Questa non rapida premessa autobiografica serve a sottolineare quanto sia benvenuta la ripresa di un festival come quello di Ruvo di Puglia, già da un paio di edizioni. Ho potuto seguire l’intero programma internazionale dal 11 al 14 settembre. C’è stato un tempo avverso, incerto e disturbante, che ha solo in parte, in verità, compromesso l’andamento lineare del programma. La promessa costante di pioggia ha fatto sì che una sola serata dovesse essere confinata nell’infelice palazzetto dello sport. Infelice per acustica, soprattutto, e ambiente. Per fortuna nelle altre sere è stata confermata felicemente la più raccolta e amabile atmosfera di Piazzetta Le Monache. E qui è accaduto di nuovo il miracolo di una atmosfera, quella mistura di sapori popolari e di jazz raffinato, energico e non banale che ne è la cifra specifica. Il tutto e in aggiunta gioiosamente.

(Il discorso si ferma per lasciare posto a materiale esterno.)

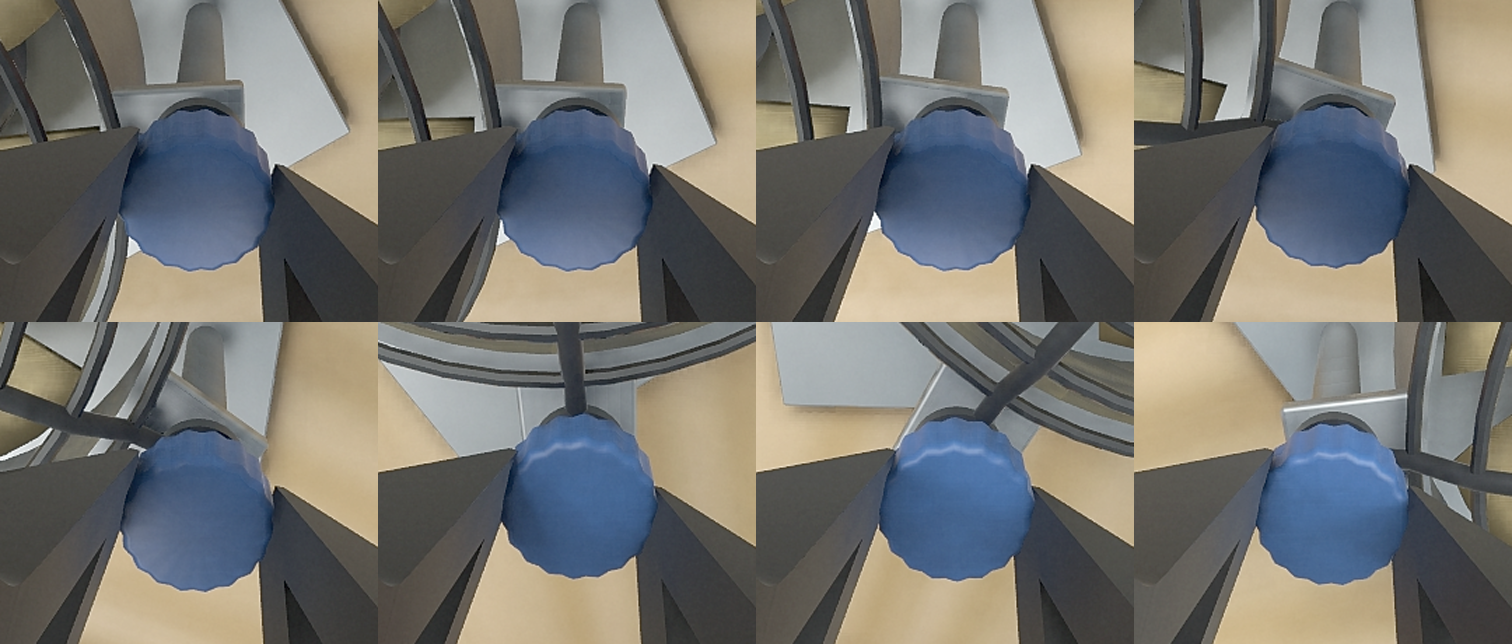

Lascerei volentieri la funzione story-telling alle sole fotografie ma qualche parola va detta soprattutto riguardo alla passione e alla tenacia che un vero gruppo cultural-famigliare costituito da Pino, Livio, il figlio, Minafra e Margherita Porfido, moglie e madre, tutti rinomati musicisti dispensano e impiegano nel governare i percorsi artistici messi in campo. Non senza dover citare il grosso supporto dell’attuale assessore alla cultura del Comune di Ruvo Pasquale de Palo. Di fatto, venendo al programma, Margherita ha aperto le danze, così per dire, suonando il clavicembalo in un bel programma condiviso con Gianluigi Trovesi e i suoi clarinetti. Una novità in prima assoluta pieno di sorprese, riferimenti al passato, uscite divertenti, molto di gusto. La sera piovosa ha invece funestato il programma forzando l’ascolto di un programma la cui probabile bellezza è stata deturpata dall’acustica e dalla atmosfera di un luogo che con la musica non ha niente a che fare, troppo riverberante e visivamente dispersivo. Cosicché la performance del sempre brillante Keith Tippett, storico e carismatico rappresentante della scena jazz inglese e quella della Tankyo Band guidata da Riccardo Fassi con il suo classico programma sulle musiche di Frank Zappa è stata uccisa da una intollerabile acustica come da uno sgarbato chiacchiericcio proveniente dall’area bar.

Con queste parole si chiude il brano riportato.